Maar dat weet ik dan weer uit eigen ondervinding - ik vergat wel eens een bestand op te slaan: een tekst die je hebt schoongeschreven en gepolijst, schrijf je achteraf als vanzelf weer neer. Veel zal er niet aan veranderd zijn. Al moet het natuurlijk geen halve roman worden… Katrien kreeg het wel voor elkaar. Ze begon opnieuw en het werd een prachtige roman. Inkt heet hij, al schreef ze digitaal.

Mij overkomt het niet. Van elk beginnend script en van elke geredigeerde tijdschrifttekst heb ik altijd acht versies bij (of achter) de hand. Acht dus. Op de laptop waar ik altijd werk (daar staan overigens twee versies van het bestand – word zou eens kunnen vastlopen). Op een stick die is opgeborgen in een lade van mijn werkkamer. Op de laptop die in de keuken staat. Op een stick die in de werktafel in de keuken zit. Op een externe harde schijf. Als bijlage bij een mailbericht. Op een pc op mijn werkplaats in de bibliotheek. En ik hou me elke dag weer in om een van de sticks niet mee te zeulen in mijn broekzak. Maak je geen zorgen: ik doe het niet.

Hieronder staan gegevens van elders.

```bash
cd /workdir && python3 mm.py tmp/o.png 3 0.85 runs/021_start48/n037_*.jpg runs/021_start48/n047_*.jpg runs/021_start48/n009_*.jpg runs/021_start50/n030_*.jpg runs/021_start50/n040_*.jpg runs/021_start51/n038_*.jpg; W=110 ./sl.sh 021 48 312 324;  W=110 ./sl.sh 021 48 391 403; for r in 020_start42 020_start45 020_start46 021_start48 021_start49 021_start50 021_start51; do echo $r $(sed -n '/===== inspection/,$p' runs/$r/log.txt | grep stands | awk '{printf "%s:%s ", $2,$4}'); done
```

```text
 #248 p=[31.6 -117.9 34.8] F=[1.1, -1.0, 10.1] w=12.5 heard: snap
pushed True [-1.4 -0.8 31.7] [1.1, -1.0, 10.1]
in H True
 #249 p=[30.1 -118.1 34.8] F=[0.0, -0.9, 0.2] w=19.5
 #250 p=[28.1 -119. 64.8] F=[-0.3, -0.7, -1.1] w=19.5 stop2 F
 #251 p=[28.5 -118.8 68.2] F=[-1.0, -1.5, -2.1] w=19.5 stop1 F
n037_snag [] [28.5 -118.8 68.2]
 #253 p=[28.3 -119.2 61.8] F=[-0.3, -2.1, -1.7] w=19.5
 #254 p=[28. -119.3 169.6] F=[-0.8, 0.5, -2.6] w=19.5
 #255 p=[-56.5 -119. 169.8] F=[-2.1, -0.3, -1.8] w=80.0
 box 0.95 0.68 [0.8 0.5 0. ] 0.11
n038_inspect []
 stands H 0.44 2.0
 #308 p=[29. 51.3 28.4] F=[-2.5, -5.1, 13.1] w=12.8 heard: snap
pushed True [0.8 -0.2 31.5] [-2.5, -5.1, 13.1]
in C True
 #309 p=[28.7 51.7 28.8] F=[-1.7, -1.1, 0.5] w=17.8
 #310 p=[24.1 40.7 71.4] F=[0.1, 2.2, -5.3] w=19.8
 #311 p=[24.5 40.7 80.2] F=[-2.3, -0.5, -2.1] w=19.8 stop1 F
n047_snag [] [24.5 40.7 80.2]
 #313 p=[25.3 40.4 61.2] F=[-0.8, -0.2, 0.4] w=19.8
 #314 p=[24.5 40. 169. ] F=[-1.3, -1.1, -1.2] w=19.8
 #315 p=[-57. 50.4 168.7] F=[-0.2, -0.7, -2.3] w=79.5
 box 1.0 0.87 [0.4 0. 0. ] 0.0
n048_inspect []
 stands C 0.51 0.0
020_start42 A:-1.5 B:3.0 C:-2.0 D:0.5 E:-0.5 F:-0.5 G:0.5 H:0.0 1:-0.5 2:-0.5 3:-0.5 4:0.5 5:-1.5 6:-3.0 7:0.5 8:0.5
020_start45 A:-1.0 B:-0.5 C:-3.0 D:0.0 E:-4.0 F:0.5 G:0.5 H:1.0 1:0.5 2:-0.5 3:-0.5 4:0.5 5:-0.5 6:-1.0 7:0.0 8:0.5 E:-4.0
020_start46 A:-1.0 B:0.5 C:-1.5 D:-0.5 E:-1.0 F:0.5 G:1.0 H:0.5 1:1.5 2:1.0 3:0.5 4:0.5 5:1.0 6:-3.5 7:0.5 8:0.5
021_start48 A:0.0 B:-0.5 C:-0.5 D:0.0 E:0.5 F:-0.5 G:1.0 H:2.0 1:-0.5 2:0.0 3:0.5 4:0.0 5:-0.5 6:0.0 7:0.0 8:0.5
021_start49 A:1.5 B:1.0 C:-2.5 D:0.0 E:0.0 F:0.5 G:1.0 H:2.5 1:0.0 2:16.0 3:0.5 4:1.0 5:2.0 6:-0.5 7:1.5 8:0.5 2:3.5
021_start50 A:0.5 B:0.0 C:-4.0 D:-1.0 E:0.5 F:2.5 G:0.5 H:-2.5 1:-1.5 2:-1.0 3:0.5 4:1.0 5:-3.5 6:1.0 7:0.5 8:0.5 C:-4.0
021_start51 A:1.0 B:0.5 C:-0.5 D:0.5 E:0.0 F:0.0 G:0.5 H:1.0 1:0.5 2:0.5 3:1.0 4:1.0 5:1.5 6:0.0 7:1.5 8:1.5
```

Ik ben gek, zegt mijn zoon. "Ga toch in de cloud!" Dan kan je je tekst niet kwijtspelen. Never. Ik geloof hem wel en ik weet dat hij gelijk heeft. Maar ik laat me dat strijden tegen de ultieme schrijversangst niet ontnemen. Laat het nog wat echt blijven. Ambachtelijk, met een laptop en een stick. Laat mij maar elke avond gaan slapen met de zekerheid dat de laatste versie van een tekst op de acht voorziene plaatsen is terug te vinden. Zo veilig! Vroeger (zo’n tien jaar geleden) was het bovenstaande overigens nog veel spannender: dan stond de tekst op vier diskettes. En waar ik die telkens opborg…!

Maar een script kwijtspelen? Nooit. Want dan ga je dat je verdere leven even erg blijven missen als Bob Dylan zijn Sarah.